First seen Jun 25, 2026 · Last updated Jun 27, 2026 · Updated 1 time

Summary

This study tests whether using a hand puppet or a squeeze toy can reduce fear and emotional distress in children aged 6-10 with blood cancer or other cancers when they get an IV. Ninety children will be randomly assigned to one of three groups: hand puppet, squeeze toy, or standard care. Researchers will measure fear, emotional expression, how long the procedure takes, and whether the IV is placed on the first try.

What this could mean

Our plain-language read of the trial. This is informational only — not medical advice or a prediction.

Active substance

hand puppet and squeeze toy

What this could lead to

If it works, this could give hospitals a simple, drug-free way to help children with cancer feel less scared during IV placements.

What could go wrong

This is a small, early-stage trial with only 90 children, so results may not apply to all kids.
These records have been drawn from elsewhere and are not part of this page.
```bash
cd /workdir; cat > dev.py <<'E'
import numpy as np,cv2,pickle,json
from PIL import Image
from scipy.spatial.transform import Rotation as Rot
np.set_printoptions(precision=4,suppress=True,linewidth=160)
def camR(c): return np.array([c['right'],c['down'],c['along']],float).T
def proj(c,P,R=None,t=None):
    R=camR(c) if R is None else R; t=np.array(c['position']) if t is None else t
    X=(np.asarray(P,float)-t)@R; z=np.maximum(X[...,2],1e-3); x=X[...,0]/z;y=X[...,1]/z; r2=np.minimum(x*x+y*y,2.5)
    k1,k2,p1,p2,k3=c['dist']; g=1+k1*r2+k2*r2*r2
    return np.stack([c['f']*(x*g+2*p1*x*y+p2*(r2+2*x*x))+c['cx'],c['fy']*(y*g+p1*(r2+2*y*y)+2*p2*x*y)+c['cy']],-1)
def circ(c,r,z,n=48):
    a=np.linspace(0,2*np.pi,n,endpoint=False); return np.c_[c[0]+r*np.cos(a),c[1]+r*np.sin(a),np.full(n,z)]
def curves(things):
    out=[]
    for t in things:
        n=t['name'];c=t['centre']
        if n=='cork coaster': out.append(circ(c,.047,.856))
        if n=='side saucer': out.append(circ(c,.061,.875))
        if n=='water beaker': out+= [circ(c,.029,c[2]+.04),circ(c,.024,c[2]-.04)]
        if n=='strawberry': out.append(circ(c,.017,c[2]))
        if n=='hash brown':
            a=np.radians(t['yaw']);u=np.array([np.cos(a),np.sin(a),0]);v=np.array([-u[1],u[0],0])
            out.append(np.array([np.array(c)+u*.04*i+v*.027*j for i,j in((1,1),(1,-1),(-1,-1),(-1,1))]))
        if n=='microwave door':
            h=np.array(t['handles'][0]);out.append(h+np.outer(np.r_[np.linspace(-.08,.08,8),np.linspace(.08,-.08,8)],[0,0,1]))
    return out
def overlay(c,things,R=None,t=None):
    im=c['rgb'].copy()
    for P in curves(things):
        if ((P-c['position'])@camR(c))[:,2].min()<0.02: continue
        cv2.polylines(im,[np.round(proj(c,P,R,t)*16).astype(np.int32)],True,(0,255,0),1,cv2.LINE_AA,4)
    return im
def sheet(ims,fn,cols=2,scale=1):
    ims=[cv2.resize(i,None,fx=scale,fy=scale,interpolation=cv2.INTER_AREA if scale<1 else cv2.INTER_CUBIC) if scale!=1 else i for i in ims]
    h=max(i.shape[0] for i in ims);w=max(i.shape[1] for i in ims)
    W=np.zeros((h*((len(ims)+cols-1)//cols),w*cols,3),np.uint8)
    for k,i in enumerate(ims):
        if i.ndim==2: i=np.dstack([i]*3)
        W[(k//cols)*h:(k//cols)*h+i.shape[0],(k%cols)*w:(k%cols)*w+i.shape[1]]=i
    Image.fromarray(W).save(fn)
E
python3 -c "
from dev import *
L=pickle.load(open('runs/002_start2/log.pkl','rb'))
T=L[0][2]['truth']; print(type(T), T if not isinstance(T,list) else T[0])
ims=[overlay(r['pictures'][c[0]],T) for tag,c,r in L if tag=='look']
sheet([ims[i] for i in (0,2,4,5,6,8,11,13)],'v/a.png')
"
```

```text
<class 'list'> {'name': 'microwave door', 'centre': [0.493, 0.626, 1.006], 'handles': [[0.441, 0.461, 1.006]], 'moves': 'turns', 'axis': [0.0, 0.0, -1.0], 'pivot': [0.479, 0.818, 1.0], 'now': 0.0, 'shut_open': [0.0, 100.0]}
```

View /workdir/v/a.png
The techniques might not reduce fear or improve procedure success significantly.

Disclaimer Read more

This is a summary of the original study . Summaries may miss details or leave out important information. Before applying or accepting participation, make sure you have read and understood the full study. Curemydisease.com takes no responsibility whatsoever for anything missed, misunderstood, or acted upon as a result of our summary — we know it does not capture everything.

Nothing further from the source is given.